(Clearwisdom.net) The Colorado Highlands Ranch Herald published an article written by Robyn Lydick on April 27, 2006. It said that during the CCP leader Hu Jintao's visit at the White House, Ms. Sun from Colorado Highlands Ranch protested the persecution of Falun Gong happening in China. In other areas, people can freely do the exercises.
She and several hundred Falun Gong practitioners hope that the practitioners in China may no longer be detained, tortured and even tortured to death for practicing Falun Gong.
The article said that Ms. Sun was deeply concerned about freedom of belief in
China. Despite the fact that she, her husband and son live in Highlands Ranch,
Sun, a practitioner of Falun Gong, is active in applying pressure to her former
country so that other Falun Gong practitioners can do so without the fear of
arrest, torture or death.
During a visit with a friend in China 1999, Ms. Sun were arrested from her
friend's home by Chinese Communist Party officials.
"They follow every (practitioner) around. We were arrested at midnight in a
private apartment. I showed the police my U.S. passport and they finally
deported me."
Sun lost her friend's information. She learned in April 2001 that the friend had
been tortured to death in a camp in rural China, kept in an underground cell
filled with dirty water.
Sun said, "All the officials wanted her to do was sign a form saying truth
and compassion was evil, she wouldn't."
So Sun spent last week in passive protest while Hu Jintao, the head of the CCP,
was visiting the White House. She sat meditating in the park facing the White
House with hundreds of other practitioners from across the country.

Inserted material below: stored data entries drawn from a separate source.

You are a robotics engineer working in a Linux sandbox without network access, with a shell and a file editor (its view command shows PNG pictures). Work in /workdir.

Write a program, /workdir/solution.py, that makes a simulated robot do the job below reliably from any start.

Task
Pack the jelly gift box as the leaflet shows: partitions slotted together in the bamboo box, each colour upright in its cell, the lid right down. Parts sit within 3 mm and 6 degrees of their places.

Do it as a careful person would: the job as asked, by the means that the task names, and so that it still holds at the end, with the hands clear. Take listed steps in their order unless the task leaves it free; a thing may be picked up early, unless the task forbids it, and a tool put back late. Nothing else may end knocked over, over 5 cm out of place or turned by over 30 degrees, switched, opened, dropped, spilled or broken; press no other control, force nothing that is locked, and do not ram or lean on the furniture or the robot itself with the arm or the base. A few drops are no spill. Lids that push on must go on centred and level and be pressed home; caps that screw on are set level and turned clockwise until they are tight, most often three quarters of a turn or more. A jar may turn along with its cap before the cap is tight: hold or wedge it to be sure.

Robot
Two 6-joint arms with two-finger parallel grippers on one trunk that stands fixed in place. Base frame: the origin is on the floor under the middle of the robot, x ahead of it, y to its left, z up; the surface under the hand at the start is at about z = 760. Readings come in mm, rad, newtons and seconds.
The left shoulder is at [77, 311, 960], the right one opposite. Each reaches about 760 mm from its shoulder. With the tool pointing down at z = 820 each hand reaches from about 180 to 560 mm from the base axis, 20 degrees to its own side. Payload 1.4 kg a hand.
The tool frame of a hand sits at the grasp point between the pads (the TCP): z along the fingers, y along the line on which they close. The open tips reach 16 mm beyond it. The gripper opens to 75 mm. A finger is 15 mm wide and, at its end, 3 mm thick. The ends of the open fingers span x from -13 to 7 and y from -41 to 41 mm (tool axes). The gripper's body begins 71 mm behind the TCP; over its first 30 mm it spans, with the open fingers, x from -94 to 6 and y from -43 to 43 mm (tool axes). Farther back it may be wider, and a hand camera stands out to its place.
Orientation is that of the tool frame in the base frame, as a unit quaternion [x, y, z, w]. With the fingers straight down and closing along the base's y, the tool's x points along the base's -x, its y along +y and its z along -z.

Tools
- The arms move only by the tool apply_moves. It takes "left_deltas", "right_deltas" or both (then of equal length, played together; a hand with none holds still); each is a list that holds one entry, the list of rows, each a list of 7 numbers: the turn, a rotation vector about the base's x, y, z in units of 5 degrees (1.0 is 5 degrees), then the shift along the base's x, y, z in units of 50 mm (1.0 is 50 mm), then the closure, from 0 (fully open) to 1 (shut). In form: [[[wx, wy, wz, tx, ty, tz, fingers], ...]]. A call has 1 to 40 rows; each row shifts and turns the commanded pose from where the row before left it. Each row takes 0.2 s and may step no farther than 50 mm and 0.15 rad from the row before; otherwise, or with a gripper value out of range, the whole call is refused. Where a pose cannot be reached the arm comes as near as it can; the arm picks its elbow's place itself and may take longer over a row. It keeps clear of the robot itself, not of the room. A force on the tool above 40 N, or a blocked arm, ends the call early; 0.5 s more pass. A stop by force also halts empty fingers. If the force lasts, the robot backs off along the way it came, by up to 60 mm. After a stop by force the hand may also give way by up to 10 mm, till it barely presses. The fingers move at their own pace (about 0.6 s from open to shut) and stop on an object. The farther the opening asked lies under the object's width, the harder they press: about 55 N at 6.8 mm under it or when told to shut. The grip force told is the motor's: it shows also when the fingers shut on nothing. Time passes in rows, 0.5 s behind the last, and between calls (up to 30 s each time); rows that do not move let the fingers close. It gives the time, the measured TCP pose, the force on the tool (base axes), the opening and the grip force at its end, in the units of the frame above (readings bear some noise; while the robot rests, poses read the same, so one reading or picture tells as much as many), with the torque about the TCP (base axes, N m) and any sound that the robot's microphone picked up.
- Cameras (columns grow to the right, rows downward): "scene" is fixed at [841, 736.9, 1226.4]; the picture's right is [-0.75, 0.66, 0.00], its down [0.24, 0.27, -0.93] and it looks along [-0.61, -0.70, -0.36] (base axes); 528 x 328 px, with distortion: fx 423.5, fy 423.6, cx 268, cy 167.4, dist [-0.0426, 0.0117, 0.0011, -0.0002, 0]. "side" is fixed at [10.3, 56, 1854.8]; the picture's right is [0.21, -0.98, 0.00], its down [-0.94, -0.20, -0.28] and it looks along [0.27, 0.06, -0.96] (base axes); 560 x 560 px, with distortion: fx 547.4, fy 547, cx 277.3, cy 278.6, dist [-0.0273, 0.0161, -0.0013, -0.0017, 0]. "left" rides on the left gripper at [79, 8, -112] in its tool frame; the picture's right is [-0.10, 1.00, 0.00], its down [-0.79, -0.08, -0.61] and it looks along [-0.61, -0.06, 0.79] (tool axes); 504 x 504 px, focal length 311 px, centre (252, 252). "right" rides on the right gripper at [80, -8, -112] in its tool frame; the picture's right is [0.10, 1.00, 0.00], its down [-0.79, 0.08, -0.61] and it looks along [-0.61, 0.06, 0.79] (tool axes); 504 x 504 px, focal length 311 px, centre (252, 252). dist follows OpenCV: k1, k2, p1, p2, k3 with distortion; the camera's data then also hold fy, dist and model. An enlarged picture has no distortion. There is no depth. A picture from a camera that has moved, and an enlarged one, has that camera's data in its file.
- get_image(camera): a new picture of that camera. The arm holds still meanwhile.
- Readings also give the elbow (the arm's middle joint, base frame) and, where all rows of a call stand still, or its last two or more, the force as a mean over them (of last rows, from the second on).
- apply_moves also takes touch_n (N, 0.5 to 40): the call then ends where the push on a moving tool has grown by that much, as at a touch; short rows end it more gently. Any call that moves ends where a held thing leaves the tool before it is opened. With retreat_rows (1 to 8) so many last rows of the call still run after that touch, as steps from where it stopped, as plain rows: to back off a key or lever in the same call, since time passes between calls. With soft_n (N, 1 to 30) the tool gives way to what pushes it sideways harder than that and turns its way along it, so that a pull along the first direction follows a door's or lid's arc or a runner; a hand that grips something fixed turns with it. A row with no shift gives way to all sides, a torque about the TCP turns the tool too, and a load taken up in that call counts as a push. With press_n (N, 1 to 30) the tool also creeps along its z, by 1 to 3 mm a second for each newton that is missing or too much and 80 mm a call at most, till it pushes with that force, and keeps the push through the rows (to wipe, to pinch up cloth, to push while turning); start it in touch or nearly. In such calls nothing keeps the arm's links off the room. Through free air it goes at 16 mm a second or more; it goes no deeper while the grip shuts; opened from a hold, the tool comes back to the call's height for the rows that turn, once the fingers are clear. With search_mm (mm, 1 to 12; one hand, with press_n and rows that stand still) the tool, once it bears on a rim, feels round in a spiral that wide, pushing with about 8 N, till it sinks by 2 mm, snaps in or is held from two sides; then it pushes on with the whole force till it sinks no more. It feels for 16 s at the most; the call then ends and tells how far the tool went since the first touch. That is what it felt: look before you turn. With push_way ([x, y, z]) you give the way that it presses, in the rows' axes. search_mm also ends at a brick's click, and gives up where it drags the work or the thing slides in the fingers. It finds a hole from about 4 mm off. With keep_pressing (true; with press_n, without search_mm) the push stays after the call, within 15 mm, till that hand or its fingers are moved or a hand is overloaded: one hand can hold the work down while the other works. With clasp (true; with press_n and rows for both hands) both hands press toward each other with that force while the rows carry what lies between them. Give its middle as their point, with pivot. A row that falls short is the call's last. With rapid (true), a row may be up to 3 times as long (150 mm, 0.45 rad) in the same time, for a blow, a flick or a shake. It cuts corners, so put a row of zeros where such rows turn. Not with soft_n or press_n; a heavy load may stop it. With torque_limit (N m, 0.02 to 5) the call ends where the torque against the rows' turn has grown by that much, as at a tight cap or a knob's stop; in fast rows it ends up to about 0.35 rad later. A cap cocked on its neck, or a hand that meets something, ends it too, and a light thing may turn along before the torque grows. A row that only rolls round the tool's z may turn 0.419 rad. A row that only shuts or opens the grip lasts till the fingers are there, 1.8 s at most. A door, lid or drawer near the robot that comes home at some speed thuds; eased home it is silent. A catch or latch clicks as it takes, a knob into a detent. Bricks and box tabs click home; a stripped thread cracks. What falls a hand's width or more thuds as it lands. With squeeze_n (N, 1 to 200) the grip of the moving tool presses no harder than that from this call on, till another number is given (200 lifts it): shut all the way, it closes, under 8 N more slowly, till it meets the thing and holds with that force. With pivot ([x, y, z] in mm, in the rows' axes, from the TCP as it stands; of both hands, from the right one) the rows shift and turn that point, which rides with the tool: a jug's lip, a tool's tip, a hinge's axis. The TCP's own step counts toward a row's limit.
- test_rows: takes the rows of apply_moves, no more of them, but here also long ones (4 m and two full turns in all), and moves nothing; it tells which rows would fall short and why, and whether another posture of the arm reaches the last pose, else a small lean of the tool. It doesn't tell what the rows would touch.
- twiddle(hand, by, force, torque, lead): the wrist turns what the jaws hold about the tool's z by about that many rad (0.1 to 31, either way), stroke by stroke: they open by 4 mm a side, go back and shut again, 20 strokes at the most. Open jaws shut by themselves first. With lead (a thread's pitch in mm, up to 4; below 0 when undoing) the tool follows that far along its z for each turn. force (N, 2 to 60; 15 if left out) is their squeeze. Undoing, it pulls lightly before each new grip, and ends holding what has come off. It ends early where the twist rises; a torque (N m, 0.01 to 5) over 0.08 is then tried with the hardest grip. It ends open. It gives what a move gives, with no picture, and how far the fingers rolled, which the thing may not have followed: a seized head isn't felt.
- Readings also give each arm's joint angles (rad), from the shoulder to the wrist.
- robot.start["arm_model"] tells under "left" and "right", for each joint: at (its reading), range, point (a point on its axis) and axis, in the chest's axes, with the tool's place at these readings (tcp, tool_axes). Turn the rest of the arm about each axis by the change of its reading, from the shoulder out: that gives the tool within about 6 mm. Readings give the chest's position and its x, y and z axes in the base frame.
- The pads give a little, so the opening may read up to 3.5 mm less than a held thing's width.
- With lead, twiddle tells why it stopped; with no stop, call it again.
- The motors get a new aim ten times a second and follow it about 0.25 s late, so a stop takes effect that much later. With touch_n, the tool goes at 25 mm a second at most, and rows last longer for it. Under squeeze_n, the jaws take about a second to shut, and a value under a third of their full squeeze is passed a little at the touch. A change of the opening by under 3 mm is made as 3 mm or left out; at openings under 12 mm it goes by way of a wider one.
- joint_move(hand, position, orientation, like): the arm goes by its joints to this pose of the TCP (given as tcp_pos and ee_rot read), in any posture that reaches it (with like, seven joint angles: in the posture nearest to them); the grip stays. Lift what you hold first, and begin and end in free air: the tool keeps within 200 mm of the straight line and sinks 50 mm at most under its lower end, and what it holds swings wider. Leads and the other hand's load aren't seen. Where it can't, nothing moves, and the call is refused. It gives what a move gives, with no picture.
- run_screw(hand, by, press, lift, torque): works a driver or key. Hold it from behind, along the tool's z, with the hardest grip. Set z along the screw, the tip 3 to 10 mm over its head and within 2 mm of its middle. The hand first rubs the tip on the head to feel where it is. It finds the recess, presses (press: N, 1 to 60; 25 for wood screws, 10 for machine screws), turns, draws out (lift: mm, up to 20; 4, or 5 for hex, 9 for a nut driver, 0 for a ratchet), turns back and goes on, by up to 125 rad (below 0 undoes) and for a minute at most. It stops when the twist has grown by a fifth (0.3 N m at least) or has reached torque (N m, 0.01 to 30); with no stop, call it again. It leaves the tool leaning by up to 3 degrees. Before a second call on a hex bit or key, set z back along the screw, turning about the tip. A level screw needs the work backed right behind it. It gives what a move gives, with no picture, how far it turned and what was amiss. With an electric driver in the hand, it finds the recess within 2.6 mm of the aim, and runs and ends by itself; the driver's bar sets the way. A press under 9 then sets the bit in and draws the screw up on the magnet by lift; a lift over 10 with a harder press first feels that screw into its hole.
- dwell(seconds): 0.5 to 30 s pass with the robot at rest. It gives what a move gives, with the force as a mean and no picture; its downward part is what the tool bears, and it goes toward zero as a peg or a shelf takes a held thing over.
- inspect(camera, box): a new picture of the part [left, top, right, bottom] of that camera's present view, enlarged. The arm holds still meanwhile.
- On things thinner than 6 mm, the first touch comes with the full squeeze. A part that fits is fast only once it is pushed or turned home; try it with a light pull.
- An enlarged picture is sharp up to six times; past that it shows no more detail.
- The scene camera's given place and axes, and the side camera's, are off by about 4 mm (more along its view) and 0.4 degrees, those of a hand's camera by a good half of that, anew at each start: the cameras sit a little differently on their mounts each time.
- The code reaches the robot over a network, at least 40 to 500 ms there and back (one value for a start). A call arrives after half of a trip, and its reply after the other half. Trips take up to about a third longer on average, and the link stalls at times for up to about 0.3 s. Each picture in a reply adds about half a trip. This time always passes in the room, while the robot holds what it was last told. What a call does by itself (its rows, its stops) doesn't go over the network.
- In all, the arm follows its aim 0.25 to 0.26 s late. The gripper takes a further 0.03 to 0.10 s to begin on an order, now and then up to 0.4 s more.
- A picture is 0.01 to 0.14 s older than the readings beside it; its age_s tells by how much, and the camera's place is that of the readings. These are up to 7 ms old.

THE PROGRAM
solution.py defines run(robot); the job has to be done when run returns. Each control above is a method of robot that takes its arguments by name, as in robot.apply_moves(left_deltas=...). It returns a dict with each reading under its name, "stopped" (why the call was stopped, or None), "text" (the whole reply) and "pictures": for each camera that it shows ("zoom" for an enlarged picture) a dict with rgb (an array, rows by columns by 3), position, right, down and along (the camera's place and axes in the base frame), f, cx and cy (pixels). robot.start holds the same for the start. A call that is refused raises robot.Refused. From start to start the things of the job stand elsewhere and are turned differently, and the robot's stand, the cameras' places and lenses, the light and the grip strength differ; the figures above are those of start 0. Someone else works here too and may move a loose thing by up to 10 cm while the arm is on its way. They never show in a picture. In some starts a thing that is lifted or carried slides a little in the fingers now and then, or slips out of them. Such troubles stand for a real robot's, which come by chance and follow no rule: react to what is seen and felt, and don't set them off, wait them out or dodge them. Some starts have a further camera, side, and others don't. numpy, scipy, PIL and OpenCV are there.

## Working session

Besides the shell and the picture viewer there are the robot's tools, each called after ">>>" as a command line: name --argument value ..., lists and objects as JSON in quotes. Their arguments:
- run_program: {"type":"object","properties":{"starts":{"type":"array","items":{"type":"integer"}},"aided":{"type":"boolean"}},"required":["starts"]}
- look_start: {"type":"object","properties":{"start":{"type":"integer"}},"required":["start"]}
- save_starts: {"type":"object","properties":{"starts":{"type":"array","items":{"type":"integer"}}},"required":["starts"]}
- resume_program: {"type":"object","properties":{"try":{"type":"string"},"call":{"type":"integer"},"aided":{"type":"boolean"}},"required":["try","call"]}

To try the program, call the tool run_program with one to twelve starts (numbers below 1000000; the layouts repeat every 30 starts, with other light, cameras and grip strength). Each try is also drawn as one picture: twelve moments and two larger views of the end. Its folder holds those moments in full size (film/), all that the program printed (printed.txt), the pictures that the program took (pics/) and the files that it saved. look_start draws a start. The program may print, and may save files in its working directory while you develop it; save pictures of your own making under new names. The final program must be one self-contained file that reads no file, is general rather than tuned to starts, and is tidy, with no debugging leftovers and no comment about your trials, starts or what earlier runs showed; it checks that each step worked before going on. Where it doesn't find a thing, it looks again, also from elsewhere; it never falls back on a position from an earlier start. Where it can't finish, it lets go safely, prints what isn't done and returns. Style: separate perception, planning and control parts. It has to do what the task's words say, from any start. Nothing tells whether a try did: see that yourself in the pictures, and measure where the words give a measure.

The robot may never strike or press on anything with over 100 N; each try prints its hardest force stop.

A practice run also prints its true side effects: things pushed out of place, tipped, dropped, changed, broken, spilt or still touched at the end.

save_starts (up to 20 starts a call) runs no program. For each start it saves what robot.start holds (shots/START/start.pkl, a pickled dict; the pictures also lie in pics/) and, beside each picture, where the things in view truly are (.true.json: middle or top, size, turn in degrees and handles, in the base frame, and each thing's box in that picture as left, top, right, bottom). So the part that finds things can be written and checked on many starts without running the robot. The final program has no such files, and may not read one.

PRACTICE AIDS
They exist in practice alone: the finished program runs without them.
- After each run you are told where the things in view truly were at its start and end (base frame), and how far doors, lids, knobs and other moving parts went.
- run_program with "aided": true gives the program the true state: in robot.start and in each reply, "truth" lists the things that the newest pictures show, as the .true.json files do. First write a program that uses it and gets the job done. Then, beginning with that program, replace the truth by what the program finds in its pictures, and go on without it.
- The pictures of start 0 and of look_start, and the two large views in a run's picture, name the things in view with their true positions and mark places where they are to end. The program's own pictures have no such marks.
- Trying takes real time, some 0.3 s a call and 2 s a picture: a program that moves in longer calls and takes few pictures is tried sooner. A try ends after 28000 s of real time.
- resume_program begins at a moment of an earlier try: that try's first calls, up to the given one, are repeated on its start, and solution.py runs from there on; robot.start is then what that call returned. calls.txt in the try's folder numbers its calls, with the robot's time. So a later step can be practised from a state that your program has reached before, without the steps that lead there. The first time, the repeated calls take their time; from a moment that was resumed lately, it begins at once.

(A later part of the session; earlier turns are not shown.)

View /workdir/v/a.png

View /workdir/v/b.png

"I was holding a sign with a Western woman meditating on one side and a
photograph of a Chinese woman after torture" Sun said. "She had her
face burned off. The sign also had the day and time she was tortured to
death."
Another Falun Gong protester, Dr. Wenyi Wang of New York who arranged for press
credentials, was arrested for shouting at Hu during the welcoming ceremony at
the White House.
Since 1999, the CCP regime in China has cracked down on
"unofficial" religious movements, from Christian churches to Falun
Gong, an outgrowth of qigong and Confucian and Buddhist thought.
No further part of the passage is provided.